¹ Rheoscience, Department of In Vivo Pharmacology, 2730 Herlev, Denmark
² Department of Infectious Diseases, Faculty of Health Sciences, Centre of Inflammation and Metabolism
³ Department of Clinical Immunology, Faculty of Health Sciences, Rigshospitalet, 2100 Copenhagen, Denmark
⁴ Department of International Health, Immunology and Microbiology, Faculty of Health Sciences, University of Copenhagen, 2000 Copenhagen, Denmark
⁵ Steno Diabetes Center, 2820 Gentofte, Denmark
⁶ Faculty of Health Sciences, University of Aarhus, 8000 Aarhus, Denmark

(Correspondence should be addressed to A Steensberg; Email: asee{at}novonordisk.com)

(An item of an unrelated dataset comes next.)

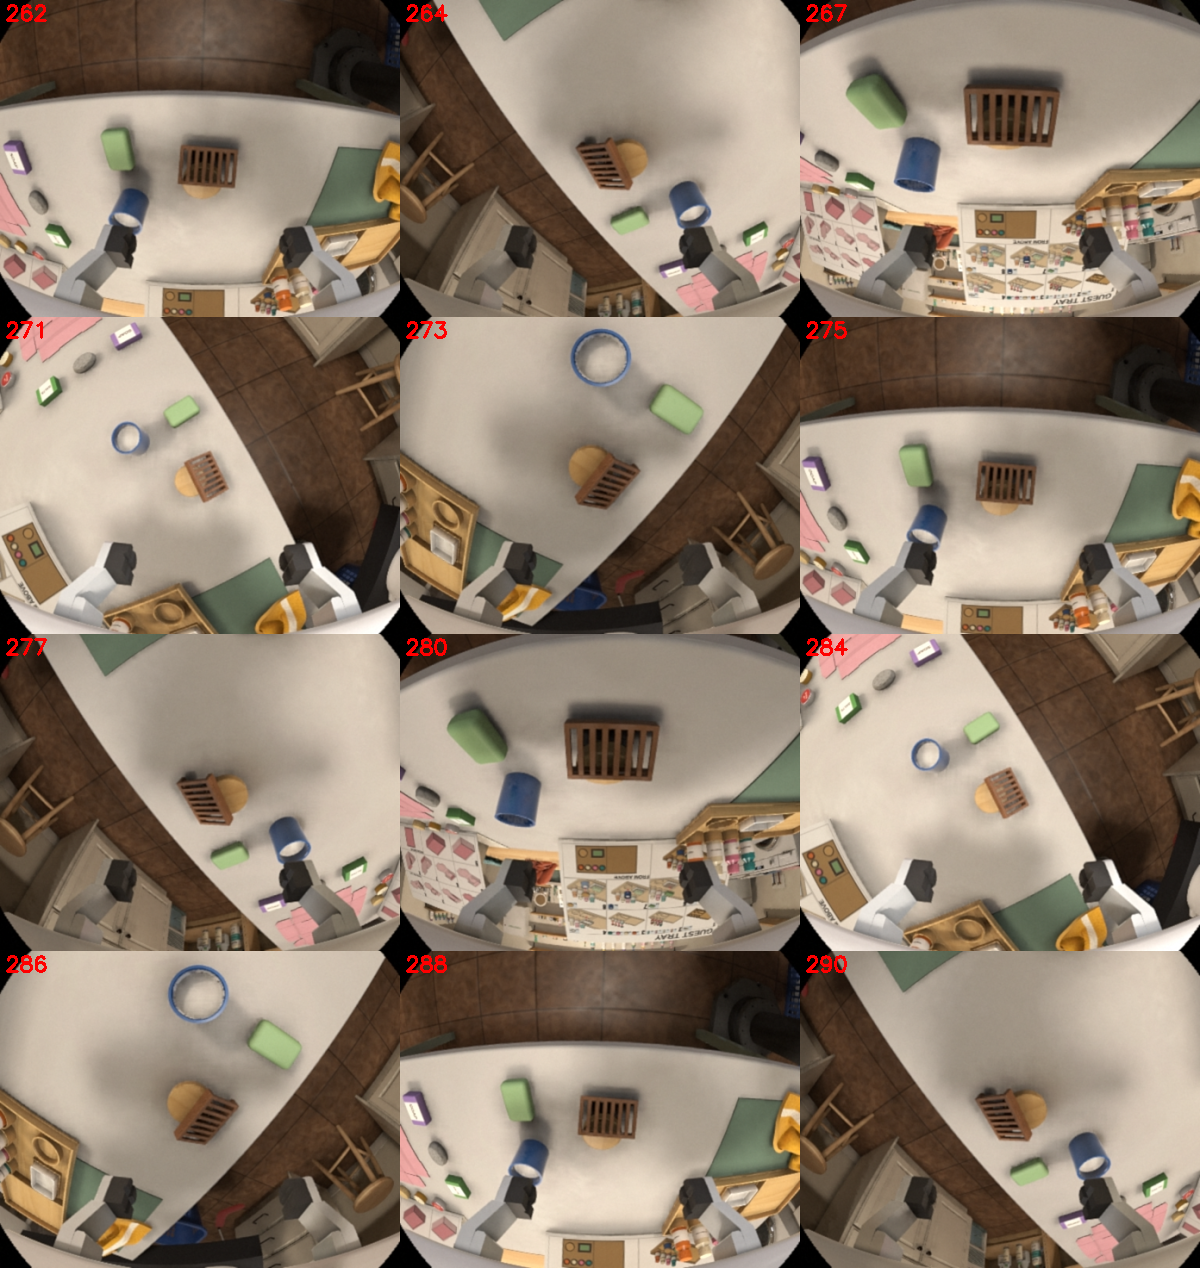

Interleukin-6 (IL6) is critically involved in inflammation and metabolism. About 1% of people produce IL6 autoantibodies (aAb-IL6) that impair IL6 signaling in vivo. We tested the hypothesis that the prevalence of such aAb-IL6 is increased in type 2 diabetic patients and that aAb-IL6 plays a direct role in causing hyperglycemia. In humans, the prevalence of circulating high-affinity neutralizing aAb-IL6 was 2.5% in the type 2 diabetic patients and 1% in the controls (odds ratio 2.5, 95% confidence interval 1.2–4.9, P=0.01). To test for the role of aAb-IL6 in causing hyperglycemia, such aAb-IL6 were induced in mice by a validated vaccination procedure. Mice with plasma levels of aAb-IL6 similar to the 2.5% type 2 diabetic patients developed obesity and impaired glucose tolerance (area under the curve (AUC) glucose, 2056±62 vs 1793±62, P=0.05) as compared with sham-vaccinated mice, when challenged with a high-fat diet. Mice with very high plasma levels of aAb-IL6 developed elevated fasting plasma glucose (mM, 4.8±0.4 vs 3.3±0.1, P<0.001) and impaired glucose tolerance (AUC glucose, 1340±38 vs 916±25, P<0.001) as compared with sham-control mice on normal chow. In conclusion, the prevalence of plasma aAb-IL6 at levels known to impair IL6 signaling in vivo is increased 2.5-fold in people with type 2 diabetes. In mice, matching levels of aAb-IL6 cause obesity and hyperglycemia. These data suggest that a small subset of type 2 diabetes may in part evolve from an autoimmune attack against IL6.